There is also a lot more infrastructure available to help us manage our finances in a more safe and productive way. Pairing an asset to USD in a liquidity pool forces us to sell half of the bag into USD just to enter the pool. We can then earn yield on top of that to sweeten the deal. This doesn't take into account the systemic risk of using wrapped tokens but it's actually been a long time since we've see in any big failures; for the most part the kinks in defi have been completely ironed out.
HBD also still has 15% yield, which I imagine will be pretty valuable when everyone's bags are huge again. HBD is a little known asset to the cryptosphere at large, which actually seems to be a huge benefit for those who actually use it. The trade is very uncrowded, making the debt ratio low, manageable, and more importantly safe and guaranteed to be pegged to the dollar down to a price point of 5-cent Hive.
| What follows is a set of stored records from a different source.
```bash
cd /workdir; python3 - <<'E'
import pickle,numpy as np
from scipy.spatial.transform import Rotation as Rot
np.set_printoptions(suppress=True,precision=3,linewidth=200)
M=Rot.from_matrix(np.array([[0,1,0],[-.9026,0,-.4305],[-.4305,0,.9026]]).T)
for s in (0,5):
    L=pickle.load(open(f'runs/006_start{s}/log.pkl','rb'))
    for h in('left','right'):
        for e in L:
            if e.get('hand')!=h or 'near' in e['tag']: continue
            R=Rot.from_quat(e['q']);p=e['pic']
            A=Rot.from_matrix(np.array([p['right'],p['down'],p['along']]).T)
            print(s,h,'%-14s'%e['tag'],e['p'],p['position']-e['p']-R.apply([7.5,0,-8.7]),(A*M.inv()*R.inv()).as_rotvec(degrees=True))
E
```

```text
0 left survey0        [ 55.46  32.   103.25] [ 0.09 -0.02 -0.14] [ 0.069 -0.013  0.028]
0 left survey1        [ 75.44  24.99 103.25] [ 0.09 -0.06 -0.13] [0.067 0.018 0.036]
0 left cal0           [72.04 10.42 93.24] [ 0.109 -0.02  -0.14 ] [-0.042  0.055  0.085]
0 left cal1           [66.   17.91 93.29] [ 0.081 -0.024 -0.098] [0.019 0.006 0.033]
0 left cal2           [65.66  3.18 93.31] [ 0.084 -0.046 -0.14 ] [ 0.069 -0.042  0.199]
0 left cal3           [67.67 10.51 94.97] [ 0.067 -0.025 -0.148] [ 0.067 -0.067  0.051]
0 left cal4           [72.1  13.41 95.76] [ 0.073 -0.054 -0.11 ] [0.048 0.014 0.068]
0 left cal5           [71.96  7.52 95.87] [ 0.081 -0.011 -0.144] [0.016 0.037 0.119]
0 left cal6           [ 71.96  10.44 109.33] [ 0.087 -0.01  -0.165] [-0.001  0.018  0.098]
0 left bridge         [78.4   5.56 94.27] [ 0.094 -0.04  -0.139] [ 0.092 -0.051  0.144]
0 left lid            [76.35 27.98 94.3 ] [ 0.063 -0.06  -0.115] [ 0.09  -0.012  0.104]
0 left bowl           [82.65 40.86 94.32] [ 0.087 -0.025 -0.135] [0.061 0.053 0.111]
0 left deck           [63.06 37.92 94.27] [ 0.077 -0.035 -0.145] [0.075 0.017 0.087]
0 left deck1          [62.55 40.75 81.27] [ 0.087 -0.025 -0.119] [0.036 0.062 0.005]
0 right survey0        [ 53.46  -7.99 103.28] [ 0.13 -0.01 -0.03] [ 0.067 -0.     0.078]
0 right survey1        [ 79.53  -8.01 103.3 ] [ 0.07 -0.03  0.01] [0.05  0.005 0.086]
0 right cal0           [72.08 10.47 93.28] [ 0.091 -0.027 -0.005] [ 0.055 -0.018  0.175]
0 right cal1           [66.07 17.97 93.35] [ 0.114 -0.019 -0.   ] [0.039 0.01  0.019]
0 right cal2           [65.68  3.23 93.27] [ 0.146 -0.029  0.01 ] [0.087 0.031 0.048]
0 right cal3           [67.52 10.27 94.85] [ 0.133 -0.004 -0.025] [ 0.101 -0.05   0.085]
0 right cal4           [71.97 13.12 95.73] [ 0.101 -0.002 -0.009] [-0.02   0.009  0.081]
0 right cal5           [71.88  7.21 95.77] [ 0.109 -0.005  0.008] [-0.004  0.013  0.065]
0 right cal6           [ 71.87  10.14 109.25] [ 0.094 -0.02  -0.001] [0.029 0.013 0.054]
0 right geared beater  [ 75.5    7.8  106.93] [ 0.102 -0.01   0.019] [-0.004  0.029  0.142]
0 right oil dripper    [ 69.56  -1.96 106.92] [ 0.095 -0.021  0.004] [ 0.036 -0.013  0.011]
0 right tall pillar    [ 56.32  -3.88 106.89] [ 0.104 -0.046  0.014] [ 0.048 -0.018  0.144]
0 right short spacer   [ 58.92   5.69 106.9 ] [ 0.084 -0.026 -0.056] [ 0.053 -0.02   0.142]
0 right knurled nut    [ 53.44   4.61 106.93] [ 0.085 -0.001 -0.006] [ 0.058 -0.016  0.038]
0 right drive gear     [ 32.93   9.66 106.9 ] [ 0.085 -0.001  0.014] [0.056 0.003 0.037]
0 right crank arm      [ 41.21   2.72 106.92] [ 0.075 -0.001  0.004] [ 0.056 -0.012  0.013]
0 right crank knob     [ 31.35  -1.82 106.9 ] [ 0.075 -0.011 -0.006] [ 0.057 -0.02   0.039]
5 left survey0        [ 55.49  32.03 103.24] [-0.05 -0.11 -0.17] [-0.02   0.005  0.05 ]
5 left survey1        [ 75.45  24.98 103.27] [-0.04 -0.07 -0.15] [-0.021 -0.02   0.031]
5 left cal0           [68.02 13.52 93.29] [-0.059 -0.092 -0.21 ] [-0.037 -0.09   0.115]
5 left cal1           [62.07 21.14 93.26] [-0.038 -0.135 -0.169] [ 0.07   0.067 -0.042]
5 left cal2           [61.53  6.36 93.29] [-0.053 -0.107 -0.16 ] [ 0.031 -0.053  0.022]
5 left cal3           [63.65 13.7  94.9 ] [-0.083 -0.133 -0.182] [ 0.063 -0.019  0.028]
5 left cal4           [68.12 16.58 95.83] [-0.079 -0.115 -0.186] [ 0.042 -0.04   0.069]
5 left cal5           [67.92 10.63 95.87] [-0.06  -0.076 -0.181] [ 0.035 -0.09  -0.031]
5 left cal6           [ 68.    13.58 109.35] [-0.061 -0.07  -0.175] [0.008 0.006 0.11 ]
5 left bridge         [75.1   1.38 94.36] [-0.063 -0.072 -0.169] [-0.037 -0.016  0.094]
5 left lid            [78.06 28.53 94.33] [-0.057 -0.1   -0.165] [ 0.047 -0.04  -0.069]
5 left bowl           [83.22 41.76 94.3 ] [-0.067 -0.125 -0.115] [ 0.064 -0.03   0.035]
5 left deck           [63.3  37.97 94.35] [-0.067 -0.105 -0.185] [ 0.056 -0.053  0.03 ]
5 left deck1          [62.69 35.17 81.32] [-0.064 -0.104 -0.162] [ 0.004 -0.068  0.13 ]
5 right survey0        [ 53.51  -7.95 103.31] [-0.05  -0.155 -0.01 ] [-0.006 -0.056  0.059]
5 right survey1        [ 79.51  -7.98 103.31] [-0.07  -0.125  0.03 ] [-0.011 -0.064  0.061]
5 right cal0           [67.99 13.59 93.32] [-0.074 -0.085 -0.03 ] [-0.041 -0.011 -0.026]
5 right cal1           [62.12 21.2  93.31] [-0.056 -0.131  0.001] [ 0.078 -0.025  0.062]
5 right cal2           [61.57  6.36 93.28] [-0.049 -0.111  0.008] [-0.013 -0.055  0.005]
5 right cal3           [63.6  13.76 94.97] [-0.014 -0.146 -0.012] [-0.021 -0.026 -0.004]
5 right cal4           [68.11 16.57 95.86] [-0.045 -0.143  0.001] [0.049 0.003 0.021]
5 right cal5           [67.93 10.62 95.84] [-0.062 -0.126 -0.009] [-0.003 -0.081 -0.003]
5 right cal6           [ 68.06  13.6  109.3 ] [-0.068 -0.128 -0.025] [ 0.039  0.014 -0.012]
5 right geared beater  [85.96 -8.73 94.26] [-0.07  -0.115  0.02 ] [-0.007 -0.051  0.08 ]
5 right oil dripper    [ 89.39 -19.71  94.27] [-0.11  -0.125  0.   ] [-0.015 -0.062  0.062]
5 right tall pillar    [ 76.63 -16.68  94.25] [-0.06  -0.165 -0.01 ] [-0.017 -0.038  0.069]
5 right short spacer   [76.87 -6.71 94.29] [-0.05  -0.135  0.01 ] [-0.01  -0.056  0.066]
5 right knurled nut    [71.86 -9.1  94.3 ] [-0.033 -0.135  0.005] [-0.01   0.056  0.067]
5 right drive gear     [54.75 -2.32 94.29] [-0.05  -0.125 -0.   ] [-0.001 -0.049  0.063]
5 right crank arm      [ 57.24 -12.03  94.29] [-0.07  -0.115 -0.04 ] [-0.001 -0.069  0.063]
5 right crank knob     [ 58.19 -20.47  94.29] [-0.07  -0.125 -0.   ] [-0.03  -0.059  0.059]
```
Very few of us actually capitalized on HBD even when the yield was 20% and the 4-year cycle was telling us it was bear market time. Denial is a helluva thing. IMO HBD is a killer asset and way safer than an LP, which suffers from both impermanent losses (buying the dip) and centrally wrapped assets.
Conclusion
Don't be greedy. Much easier said than done, but my experience is that greed is punished in crypto one way or another, be it losing 99% of your net worth or being jailed for 30 years degen gambling when customer funds like FTX. Best to avoid such happenstances. Point being: when you feel like you've finally made it... don't just sit there and ride it back to zero. Maybe this is something everyone needs to do at least once, or maybe we can pave this path we've forged through the jungle so it's not such a harsh journey for the ones that come later.